The Russians “can only act from a long distance, with tanks and artillery,” he says. “But when they are close, they are weak and they can’t fight. They give up easily.”
Mr. Nortsov says he was knocked off his feet by the first tank round that hit near his checkpoint. Subsequent rounds “were very precise,” killing five of his comrades and wounding him and 10 others.
He is now recovering in the hospital, a bandage over a swollen cheek where shrapnel cut through to his teeth. His thick black beard frames a tanned face, but his forehead is pale from constantly wearing a helmet.
On the sandbags outside the hospital are painted words from a song sung by Ukrainian soccer fans, which during the war has become a common Ukrainian slogan denigrating Russian President Vladimir Putin with a vulgarity.
“It was really hard for them to take that checkpoint; that’s why they were shelling it,” says the heavyset tattooed sailor, who has been in the navy since 2015.
“They have a different strategy,” says Mr. Nortsov. “They are not on their land; they are freezing. ... They just shoot and try to demolish everything.”
That’s one reason Ukrainian soldiers say they remain committed to the fight.
“I hope this is over by the time I leave” the hospital, says Mr. Nortsov. “If not, I will go back to the fight.”
Helping doctors cope
That is the spirit that doctors at the hospital say they encounter in wounded civilians and fighters alike – high morale that Russian troops far from home can’t match.
Dr. Fiodorova Valentina, who, like other staff here, has stayed at the hospital for the last 15 days, says wounded Ukrainian soldiers “are very anxious that they are here ... and not able to go back” into combat.
“Doctors are crying, and the soldiers say, ‘Don’t worry, we will win,’” says Dr. Valentina. “The soldiers are helping us to cope.”
That optimism comes from what Ukrainians on the battlefield are learning about a behemoth of an adversary so far unable to turn its numerical, hardware, and ordnance superiority into victory.

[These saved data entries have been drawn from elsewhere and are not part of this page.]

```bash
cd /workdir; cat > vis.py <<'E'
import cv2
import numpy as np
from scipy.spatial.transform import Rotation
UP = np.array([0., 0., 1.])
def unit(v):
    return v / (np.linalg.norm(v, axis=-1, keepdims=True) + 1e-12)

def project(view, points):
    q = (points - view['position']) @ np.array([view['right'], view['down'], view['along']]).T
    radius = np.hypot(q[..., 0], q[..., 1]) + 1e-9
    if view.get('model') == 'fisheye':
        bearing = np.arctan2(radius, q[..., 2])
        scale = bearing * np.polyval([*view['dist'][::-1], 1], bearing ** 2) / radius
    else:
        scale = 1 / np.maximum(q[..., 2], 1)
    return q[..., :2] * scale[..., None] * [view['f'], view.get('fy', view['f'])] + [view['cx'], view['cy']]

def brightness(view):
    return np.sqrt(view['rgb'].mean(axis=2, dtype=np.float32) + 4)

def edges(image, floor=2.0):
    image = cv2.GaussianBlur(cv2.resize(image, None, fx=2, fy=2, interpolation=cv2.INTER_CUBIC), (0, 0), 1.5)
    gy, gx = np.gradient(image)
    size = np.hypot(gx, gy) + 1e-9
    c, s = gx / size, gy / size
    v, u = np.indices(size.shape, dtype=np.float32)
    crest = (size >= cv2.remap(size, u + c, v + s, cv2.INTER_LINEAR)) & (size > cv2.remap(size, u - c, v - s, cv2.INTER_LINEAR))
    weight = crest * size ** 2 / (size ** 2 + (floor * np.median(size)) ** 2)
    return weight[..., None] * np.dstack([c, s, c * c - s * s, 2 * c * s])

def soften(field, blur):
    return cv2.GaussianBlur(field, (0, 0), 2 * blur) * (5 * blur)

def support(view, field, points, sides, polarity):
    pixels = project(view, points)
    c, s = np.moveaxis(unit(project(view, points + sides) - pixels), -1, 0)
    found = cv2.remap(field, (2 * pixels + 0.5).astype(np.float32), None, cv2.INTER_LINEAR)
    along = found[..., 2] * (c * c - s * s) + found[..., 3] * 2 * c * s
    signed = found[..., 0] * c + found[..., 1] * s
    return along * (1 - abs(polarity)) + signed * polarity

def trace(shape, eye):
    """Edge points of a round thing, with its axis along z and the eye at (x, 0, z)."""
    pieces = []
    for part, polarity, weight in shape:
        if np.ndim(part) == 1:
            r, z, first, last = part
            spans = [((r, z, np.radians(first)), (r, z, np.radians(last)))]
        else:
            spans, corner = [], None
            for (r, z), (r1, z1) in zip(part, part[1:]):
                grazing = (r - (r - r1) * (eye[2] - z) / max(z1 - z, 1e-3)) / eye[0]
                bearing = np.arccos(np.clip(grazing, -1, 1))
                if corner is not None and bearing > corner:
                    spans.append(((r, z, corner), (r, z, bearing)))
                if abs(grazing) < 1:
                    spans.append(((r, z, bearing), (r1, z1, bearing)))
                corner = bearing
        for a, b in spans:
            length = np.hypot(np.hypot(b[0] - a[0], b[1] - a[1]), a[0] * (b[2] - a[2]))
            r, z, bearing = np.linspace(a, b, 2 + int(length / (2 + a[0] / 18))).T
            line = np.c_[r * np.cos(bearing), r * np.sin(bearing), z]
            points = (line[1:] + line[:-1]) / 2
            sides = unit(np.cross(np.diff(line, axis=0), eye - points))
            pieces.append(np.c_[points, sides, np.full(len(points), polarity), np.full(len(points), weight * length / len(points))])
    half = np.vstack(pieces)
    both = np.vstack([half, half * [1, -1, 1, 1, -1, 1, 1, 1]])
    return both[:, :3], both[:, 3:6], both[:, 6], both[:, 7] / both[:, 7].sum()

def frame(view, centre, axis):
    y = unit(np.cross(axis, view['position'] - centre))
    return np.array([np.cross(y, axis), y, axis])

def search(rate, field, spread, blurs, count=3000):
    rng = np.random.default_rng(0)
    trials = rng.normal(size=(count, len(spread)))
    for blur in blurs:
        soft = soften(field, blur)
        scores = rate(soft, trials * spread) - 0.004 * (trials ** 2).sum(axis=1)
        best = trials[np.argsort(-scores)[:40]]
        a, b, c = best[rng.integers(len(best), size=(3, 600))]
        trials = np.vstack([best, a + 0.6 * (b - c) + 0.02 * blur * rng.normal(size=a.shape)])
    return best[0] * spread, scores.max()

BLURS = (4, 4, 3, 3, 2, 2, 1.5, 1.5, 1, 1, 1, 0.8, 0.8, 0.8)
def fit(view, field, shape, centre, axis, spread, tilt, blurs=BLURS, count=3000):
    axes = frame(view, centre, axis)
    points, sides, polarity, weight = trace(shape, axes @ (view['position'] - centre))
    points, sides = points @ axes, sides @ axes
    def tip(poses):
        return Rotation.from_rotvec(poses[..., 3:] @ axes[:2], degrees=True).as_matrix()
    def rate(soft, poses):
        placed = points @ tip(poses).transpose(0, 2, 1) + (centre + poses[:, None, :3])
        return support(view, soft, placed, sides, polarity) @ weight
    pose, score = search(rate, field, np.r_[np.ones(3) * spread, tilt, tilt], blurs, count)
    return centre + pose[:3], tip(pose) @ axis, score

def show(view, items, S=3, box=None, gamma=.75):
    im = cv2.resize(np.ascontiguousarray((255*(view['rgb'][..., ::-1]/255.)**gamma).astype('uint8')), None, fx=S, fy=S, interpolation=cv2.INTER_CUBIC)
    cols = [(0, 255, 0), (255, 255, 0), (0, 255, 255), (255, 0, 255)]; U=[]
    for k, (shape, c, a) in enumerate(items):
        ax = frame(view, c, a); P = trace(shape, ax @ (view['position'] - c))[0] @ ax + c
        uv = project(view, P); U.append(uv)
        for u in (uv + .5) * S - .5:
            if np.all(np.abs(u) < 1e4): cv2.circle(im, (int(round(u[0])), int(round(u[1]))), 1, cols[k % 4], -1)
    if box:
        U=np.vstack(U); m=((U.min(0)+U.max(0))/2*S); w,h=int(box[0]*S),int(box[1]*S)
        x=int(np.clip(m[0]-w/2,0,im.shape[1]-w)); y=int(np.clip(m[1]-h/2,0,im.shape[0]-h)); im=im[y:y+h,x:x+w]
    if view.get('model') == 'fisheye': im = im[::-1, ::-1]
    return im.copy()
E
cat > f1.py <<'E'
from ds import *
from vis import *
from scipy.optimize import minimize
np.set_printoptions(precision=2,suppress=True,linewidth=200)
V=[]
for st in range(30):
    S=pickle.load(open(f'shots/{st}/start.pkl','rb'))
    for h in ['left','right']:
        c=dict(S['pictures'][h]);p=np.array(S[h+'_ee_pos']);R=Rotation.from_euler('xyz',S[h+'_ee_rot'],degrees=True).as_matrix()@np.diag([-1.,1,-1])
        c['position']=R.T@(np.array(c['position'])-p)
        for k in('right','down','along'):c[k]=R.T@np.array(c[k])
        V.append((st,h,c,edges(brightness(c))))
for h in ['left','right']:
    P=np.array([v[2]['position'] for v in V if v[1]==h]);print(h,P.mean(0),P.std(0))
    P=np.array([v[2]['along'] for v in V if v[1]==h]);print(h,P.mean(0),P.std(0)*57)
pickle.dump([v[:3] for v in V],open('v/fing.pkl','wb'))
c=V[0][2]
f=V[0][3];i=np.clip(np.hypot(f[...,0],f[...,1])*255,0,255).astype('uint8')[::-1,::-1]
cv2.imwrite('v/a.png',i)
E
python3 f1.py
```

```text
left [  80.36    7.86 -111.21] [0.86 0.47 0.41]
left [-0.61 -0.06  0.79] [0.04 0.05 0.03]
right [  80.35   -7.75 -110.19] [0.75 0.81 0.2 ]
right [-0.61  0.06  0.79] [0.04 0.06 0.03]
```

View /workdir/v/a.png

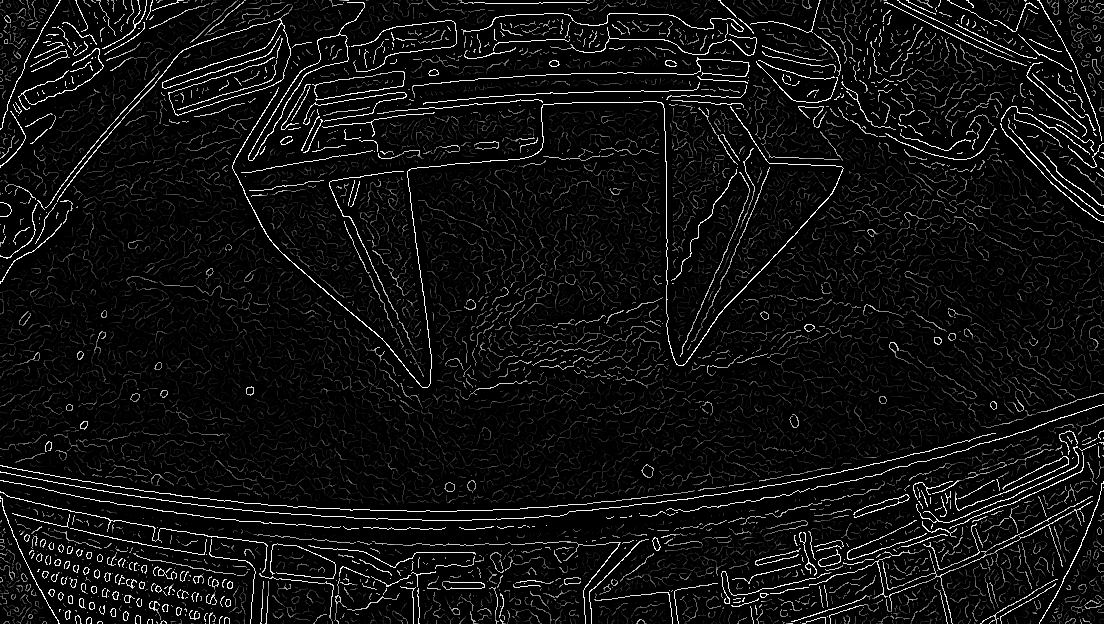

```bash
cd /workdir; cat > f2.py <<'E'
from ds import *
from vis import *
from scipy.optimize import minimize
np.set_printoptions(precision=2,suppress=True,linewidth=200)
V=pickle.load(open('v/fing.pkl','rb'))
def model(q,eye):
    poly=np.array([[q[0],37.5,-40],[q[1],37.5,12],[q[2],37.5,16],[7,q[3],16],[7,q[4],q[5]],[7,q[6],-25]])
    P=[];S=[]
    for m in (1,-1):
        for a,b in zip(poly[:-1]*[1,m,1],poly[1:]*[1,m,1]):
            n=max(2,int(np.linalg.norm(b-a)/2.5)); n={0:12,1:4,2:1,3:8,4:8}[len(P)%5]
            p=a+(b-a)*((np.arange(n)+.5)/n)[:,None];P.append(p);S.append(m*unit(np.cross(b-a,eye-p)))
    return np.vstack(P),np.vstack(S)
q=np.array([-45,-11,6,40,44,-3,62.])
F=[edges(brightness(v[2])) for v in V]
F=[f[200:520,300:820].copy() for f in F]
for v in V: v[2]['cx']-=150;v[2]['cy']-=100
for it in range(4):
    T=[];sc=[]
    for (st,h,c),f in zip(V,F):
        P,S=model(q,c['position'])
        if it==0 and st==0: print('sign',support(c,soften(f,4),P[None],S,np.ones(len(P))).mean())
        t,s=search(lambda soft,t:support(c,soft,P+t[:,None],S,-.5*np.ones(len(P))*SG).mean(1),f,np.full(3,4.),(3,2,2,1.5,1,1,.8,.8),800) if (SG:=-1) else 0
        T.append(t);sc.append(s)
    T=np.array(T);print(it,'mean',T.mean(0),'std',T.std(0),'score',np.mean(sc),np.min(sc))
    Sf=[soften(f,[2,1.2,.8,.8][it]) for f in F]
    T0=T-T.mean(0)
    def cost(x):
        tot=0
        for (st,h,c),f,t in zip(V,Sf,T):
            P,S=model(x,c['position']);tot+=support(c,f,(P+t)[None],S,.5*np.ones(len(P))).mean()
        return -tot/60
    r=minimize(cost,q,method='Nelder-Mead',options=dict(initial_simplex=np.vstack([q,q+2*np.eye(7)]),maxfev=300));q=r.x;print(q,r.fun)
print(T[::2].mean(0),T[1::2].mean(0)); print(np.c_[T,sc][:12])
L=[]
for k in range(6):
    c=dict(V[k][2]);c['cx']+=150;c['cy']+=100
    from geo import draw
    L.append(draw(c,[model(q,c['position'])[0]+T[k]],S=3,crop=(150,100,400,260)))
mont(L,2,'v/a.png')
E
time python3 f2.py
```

“Our artillery guys are killing Russians each week, each day, each hour,” says the deputy commander of a National Guard battalion, a captain who gave only his first name, Nikolai.
Wrapped against the cold, the young man’s face shows the wear of years of fighting in the Donbass region, where he says he “protected” Ukrainian citizens in what was largely deemed enemy territory.
“It makes sense today to do what we can, anything, to stop this Russian aggression.”
His guardsmen supported the army unit that was forced in the first days of the war to retreat from Kherson, a city 45 miles southeast of here that remains the only major population center that Russian troops have captured.
Now tasked with protecting key installations in Mykolaiv, he shows awareness of the wider battlefield. Early Thursday morning, south of the city, for example, Ukrainian troops frustrated a Russian attempt to insert troops and captured the chopper’s pilot, Captain Nikolai says.
And Ukrainian shellfire stopped a Russian convoy that had been seen 13 miles north of the city, says the officer, in an apparent bid to surround Mykolaiv, according to open-source geolocation data that was posted on social media. The town’s residents heard outgoing artillery fire multiple times on Wednesday night.
“They have no time to sleep,” says Captain Nikolai.
“I guess this is the place where we will stop the Russians for all time, and make Ukrainian citizens in the south free,” he says of the importance of Mykolaiv. “That is my opinion.”